Sport : „Aufklären, was passiert ist“

DOSB-Chef Bach über neue Regeln gegen Doping

Herr Bach, bedauern Sie den Ausstieg der Telekom aus dem Radsport?

Die Telekom nimmt eine konsequente und richtige Haltung ein. Das Unternehmen hat viel getan im Kampf gegen Doping. Aber nach so vielen Enttäuschungen ist es mehr als verständlich, wenn es sagt: Bis hierher und nicht weiter.

Ist der Radsport überhaupt reformierbar?

Der Radsport ist nach wie vor gefordert. Das gilt vor allem für die Fahrer. Viele scheinen von einem Bewusstseinswandel noch weit entfernt zu sein. Das hat man an Herrn Sinkewitz gesehen, der sogar noch vor der Tour de France 2007 gedopt hat, als sein Team längst öffentlich den Kampf gegen Doping proklamiert hatte. Dazu gehört schon einiges.

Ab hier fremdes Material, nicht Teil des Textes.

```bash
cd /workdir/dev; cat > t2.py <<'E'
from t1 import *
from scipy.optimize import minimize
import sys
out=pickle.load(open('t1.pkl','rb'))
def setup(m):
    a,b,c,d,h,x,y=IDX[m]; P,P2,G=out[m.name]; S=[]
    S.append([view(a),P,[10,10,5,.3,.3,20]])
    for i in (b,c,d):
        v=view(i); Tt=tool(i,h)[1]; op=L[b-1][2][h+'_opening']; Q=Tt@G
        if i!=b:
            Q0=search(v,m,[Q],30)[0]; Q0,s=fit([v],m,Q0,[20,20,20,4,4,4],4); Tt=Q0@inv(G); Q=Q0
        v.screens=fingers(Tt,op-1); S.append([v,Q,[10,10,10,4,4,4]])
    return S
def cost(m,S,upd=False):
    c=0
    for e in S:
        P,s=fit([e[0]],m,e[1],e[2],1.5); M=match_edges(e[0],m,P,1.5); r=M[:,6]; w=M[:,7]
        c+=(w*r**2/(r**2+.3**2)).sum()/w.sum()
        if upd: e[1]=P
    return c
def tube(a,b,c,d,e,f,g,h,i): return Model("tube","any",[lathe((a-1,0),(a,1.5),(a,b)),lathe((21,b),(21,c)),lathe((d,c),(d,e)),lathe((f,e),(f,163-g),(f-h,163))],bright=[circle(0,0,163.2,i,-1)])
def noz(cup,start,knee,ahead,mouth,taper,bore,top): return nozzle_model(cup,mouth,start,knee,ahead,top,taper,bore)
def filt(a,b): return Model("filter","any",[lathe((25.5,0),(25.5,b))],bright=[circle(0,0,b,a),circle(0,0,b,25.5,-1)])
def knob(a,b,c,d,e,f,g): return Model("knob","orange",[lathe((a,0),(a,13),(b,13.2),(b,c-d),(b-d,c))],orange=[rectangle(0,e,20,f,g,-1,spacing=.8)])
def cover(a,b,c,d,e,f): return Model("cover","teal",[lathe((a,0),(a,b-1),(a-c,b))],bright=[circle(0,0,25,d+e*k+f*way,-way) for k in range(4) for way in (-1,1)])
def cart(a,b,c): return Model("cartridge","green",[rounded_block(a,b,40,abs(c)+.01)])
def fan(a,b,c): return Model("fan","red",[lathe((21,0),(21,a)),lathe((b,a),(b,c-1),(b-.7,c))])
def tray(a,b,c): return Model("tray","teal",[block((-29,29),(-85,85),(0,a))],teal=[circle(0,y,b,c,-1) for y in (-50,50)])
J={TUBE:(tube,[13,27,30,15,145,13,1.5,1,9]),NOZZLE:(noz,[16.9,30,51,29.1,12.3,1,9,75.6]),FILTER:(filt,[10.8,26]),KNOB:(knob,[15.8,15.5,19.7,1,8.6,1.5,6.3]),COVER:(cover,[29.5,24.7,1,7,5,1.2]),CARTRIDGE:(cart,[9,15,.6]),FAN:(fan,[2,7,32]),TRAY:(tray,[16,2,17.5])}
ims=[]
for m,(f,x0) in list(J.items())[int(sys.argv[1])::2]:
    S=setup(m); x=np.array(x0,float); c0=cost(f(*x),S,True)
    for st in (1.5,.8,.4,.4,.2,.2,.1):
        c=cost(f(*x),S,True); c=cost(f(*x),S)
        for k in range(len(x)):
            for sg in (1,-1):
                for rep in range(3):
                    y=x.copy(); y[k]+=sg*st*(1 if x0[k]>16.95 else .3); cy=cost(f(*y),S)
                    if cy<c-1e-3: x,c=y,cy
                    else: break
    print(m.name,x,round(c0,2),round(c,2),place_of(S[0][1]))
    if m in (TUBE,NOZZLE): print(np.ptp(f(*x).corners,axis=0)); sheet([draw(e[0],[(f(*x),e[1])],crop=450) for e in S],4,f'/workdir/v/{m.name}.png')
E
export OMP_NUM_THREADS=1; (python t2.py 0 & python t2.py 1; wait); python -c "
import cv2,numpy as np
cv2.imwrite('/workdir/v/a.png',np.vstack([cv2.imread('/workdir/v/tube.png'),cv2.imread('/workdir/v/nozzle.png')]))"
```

Im Radsport reiht sich eine Enthüllung an die nächste. Die Tour de France wurde von mehreren Dopingskandalen erschüttert, die Rad-WM in Stuttgart war ein Fiasko.

Umso wichtiger ist es, dass sich der Welt-Radsportverband UCI an verabredete Regeln hält. Dazu gehört die Erstellung von Blutprofilen für jeden Fahrer. Das Kontrollsystem muss von Seiten der UCI zügig und stark verbessert werden. Um neue Glaubwürdigkeit zu erlangen, bedarf es zudem einer rückhaltlosen Aufklärung. Es muss offengelegt werden, was in den letzten Jahren passiert ist.

Sollte der Profiradsport überhaupt noch öffentlich gefördert werden?

Auf nationaler Ebene entscheidet darüber das Bundesinnenministerium. Wir als Deutscher Olympischer Sportbund verlangen aber künftig von jedem Verband einen Dopingbericht über das abgelaufene Jahr. Der muss bis zum 31. März eingereicht werden und wird dann von der Nationalen Anti-Doping-Agentur geprüft. Wir geben das an das Innenministerium weiter. Wenn es Auffälligkeiten gibt, wird im Zweifel die Förderung gekürzt.

Die Fragen stellte Robert Ide.

Thomas Bach, 53, ist Präsident des Deutschen Olympischen Sportbundes (DOSB) und Vizepräsident des Internationalen  Olympischen  Komitees (IOC).